As stated above, each series of preferred stock has the right to
approve the sale of any securities with equal or greater liquidation preferences
other than commercial debt in the ordinary course of business. As further stated
above, upon the effectiveness of the Fourth Amendment, the Series C Preferred
Stock has the same liquidation rights as the Series B Preferred Stock.
Therefore, the Company had to obtain the approval of the Series B Preferred
Stock before it could issue any Series C Preferred Stock.

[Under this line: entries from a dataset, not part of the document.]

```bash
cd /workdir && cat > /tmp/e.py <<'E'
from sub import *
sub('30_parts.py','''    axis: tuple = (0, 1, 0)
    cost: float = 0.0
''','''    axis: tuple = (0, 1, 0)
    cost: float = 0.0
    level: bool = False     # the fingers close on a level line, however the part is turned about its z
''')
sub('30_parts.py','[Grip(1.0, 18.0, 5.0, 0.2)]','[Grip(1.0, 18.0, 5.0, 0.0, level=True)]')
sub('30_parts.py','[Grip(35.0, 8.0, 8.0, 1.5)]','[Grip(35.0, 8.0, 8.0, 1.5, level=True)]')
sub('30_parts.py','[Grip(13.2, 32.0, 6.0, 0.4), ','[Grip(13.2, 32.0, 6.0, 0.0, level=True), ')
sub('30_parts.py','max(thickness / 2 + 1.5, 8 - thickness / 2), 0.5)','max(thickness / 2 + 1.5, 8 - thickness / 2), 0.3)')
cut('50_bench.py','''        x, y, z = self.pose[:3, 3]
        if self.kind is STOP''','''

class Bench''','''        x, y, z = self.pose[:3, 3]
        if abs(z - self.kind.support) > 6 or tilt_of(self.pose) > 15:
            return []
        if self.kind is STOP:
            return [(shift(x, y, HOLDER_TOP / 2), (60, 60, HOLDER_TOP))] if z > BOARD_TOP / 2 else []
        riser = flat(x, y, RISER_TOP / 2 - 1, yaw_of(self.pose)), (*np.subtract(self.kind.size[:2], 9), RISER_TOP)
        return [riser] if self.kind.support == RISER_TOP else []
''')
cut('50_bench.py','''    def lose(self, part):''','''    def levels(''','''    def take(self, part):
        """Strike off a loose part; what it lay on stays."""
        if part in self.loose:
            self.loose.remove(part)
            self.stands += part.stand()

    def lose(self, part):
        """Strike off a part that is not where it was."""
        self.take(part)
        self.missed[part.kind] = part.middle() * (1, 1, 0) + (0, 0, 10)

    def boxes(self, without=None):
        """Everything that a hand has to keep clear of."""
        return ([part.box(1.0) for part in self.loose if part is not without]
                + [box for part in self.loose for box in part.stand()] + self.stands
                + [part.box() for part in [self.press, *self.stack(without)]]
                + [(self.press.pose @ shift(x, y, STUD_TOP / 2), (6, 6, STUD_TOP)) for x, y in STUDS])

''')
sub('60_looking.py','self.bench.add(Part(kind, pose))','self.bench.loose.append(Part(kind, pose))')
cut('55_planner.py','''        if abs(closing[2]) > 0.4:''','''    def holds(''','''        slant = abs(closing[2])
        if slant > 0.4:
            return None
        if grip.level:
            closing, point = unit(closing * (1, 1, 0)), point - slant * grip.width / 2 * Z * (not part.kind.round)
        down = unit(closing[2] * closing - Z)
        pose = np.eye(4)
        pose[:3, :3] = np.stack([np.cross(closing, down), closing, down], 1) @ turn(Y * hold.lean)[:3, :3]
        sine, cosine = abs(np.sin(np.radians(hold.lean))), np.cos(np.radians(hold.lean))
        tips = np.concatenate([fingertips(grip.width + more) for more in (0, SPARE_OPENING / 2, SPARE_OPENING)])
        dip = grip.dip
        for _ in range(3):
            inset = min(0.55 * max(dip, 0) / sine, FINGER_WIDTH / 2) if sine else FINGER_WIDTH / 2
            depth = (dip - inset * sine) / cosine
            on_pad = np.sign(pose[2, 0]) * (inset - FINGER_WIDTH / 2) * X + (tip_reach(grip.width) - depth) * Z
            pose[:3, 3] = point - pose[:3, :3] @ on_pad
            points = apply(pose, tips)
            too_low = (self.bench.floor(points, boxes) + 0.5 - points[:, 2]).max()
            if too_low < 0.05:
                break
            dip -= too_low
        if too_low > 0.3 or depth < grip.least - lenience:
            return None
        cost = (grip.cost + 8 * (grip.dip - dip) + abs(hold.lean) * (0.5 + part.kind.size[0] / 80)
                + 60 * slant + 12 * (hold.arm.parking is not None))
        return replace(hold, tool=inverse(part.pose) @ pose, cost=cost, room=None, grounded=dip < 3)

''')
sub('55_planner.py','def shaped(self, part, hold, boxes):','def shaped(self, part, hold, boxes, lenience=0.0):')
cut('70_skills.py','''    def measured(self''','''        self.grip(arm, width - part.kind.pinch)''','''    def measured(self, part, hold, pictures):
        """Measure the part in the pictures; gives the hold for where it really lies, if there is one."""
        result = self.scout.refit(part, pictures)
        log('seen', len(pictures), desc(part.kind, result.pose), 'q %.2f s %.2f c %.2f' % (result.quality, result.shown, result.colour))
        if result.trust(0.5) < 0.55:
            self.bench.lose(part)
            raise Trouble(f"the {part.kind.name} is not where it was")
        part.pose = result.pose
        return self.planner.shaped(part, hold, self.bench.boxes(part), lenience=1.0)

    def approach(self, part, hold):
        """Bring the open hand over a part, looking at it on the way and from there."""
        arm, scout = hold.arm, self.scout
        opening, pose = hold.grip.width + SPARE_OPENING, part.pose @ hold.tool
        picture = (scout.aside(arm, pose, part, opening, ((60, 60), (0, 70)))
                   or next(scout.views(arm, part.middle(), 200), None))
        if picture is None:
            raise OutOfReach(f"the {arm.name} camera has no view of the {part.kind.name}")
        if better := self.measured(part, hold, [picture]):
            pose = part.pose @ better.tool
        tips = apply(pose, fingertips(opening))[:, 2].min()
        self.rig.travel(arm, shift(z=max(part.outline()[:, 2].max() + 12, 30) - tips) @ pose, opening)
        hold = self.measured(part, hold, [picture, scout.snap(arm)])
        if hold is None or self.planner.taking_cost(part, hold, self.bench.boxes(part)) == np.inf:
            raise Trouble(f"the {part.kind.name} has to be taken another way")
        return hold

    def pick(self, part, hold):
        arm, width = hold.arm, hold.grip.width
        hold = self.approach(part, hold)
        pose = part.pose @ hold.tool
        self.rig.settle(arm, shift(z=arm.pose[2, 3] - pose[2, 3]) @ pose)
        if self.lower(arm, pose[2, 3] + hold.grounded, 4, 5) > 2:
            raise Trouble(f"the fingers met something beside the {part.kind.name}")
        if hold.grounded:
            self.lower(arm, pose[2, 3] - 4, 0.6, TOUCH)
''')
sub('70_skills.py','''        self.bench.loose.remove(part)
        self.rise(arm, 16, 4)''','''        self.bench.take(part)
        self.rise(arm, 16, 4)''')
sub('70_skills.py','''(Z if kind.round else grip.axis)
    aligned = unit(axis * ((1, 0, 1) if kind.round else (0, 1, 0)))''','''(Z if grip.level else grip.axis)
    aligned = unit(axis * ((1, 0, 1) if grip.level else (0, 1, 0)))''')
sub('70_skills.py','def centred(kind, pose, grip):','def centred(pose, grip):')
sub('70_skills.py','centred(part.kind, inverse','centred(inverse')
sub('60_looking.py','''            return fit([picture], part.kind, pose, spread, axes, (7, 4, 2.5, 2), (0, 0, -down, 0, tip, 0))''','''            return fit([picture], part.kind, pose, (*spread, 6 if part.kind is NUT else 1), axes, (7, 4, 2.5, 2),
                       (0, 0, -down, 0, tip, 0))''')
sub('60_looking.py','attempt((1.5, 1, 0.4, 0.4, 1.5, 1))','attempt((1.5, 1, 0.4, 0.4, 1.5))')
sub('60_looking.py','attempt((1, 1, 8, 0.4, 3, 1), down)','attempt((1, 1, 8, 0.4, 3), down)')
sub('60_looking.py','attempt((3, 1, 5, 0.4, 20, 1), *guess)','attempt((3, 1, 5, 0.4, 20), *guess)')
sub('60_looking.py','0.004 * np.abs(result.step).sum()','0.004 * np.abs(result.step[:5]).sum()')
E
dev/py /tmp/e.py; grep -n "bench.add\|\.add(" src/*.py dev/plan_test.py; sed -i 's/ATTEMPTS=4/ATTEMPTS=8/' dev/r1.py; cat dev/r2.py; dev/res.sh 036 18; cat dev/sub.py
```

By unanimous consent
dated July 27, 1999, the holders of the Series B Preferred Stock authorized the
Company to issue up to $2 million of Series C Preferred Stock; however, as
stated above, the Company only expects to issue approximately $1 million of
Series C Preferred Stock.
ITEM 6. EXHIBITS AND REPORTS ON FORM 8-K.
(1) Exhibits:
3.2 Third Amendment To Amended And Restated Articles of
Incorporation
3.3 Fourth Amendment To Amended And Restated Articles of
Incorporation
3.4 Fifth Amendment To Amended And Restated Articles of
Incorporation
3.5 Second Restated Articles of Incorporation
(2) Reports on Form 8-K:
The Company filed a Form 8-K/A on June 2, 1999 amending its
Form 8-K filed on January 8, 1999 reporting the merger of the Company with Bobby
Allison Cellular Systems of Florida, Inc. effective December 31, 1998. The
amendment included the pro forma financial statements reflecting the merger
which had been omitted from the initial filing on January 8, 1999.
17
<PAGE> 18
SIGNATURES
Pursuant to the requirements of the Exchange Act of 1934, the Registrant has
duly caused this report to be signed on its behalf by the undersigned thereunto
duly authorized
Date: June 23, 1999 BOBBY ALLISON WIRELESS CORPORATION
/s/ Robert L. McGinnis
--------------------------------------
Name: Robert L. McGinnis
Title: Chairman of the Board and Chief
Executive Officer
18
<PAGE> 1
Exhibit 3.2
THIRD AMENDMENT TO AMENDED AND RESTATED
ARTICLES OF INCORPORATION
OF
BOBBY ALLISON WIRELESS CORPORATION
WHEREAS, Bobby Allison Wireless Corporation (the "Corporation"), a
Florida corporation, filed with the Florida Department of State on December 1,
1998 its Amended and Restated Articles of Incorporation (the "Articles"); and
WHEREAS, as permitted by Florida Statute ss.607.1001, the Corporation
reserved the right to amend thE Articles pursuant to Article IX of the Articles;
and
WHEREAS, the Corporation amended the Articles pursuant to its First
Amendment to Amended And Restated Articles of Incorporation filed with the
Florida Department of State on December 28, 1998; and
WHEREAS, the Corporation amended the Articles pursuant to its Second
Amendment to Amended And Restated Articles of Incorporation filed with the
Florida Department of State on March 1, 1999; and
WHEREAS, the Corporation desires to further amend its Articles to amend
certain provisions relating to the 7.5% Series C Convertible Preferred Stock of
the Corporation; and
WHEREAS, the Corporation is owned by both common stockholders and
preferred stockholders, but the Corporation's preferred stockholders are not
entitled to vote with respect to the amendment hereinafter set forth; and
WHEREAS, the amendment hereinafter set forth has been adopted with the
consent of, and has been approved by, all of the Corporation's common
stockholders and all of the Corporation's Board of Directors, on June 23, 1999,
to be effective for all purposes as of July 5, 1999.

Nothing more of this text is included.